スポーツの試合が行われるスタジアムや競技場といった施設には、「施設管理権」という法的権利が存在します。この施設管理権に基づいて、競技場の所有者や管理者が施設内での撮影や放送機材の持ち込みを許可するかどうかを決定することができます。したがって、試合を放送するためには、放送局が施設の利用許可を得る必要があるのです。

たとえば、オリンピックの競技場では、国際オリンピック委員会(IOC)が競技施設の管理を行い、放送権についてもIOCが一括して管理しています。オリンピック憲章によれば、オリンピック大会の放送権はすべてIOCに帰属しており、放送局はIOCから放送権を購入しなければならないのです​。
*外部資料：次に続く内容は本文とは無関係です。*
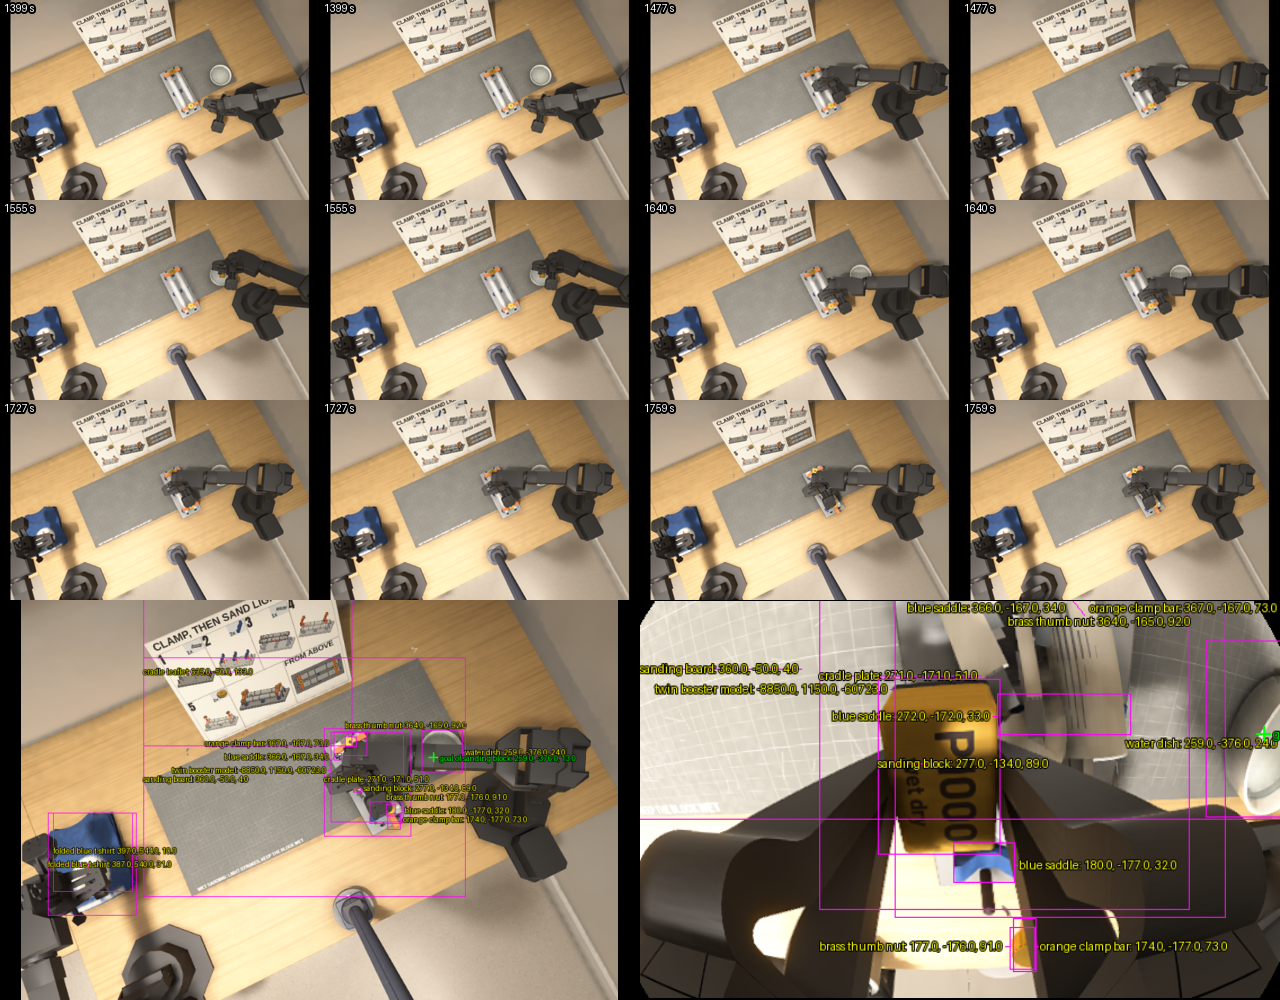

この放送権料は、大会運営費やIOCの活動資金として活用されており、国際的なスポーツイベントの開催を支えています。

一方で、日本のプロ野球では、試合を行う球団が施設の使用権を有しており、その球団が放送機材の持ち込みを許可するかどうかを決定します。このように、施設管理権は放送権の一部として重要な役割を果たしているのです。

放送権料とユニバーサル・アクセス

オリンピックやワールドカップのような国際的なスポーツイベントでは、放送権料が非常に高額になることがあります。例えば、2018年のFIFAワールドカップでは、全世界の放送権料が数十億ドル規模に達しました。このような状況では、資金力のある有料放送局が放送権を独占してしまい、一般の視聴者が試合を無料で視聴できなくなるリスクが高まります。

この問題を解決するために、EUでは「ユニバーサル・アクセス」という概念が導入されています。ユニバーサル・アクセスとは、社会的に重要なスポーツイベントは誰もが無料で視聴できるべきだという考え方です。1997年に改正されたEUの「国境のないテレビ放送に関する指令」では、各国の国民にとって重要なイベントに対して無料で視聴できる機会を保障する措置が定められました​。この指令に基づき、たとえばFIFAワールドカップやオリンピックの試合は、EU加盟国では無料で視聴できることが義務付けられています。

日本でも、オリンピックなどの重要なスポーツイベントについては「ジャパン・コンソーシアム」方式が採用されています。これは、NHKと民間放送局が共同で放送権を購入し、放送権料を分担する方式です。この方式により、視聴者は無料で重要なスポーツイベントを視聴できる機会が確保されています。たとえば、2012年のロンドンオリンピックや2020年の東京オリンピックでも、ジャパン・コンソーシアムが放送権を取得し、全国でオリンピックの競技が無料で視聴可能となりました​。

まとめ

スポーツの試合は、観客に大きな感動を与えると同時に、法的には放送権や肖像権、施設管理権などが複雑に絡み合った一大ビジネスでもあります。放送権は、試合の興行側だけでなく、選手や施設の管理者との間で慎重に調整され、その結果として巨額の取引が行われています。特に、オリンピックやワールドカップといった国際的なスポーツイベントでは、ユニバーサル・アクセスのような視聴者の権利を守るための制度も重要な役割を果たしています。

今後も、スポーツ放送の世界では、技術革新や法改正によって新たな課題やチャンスが生まれることでしょう。それに伴い、視聴者としても放送権に対する理解を深め、スポーツ観戦を楽しむための環境を守っていくことが求められます。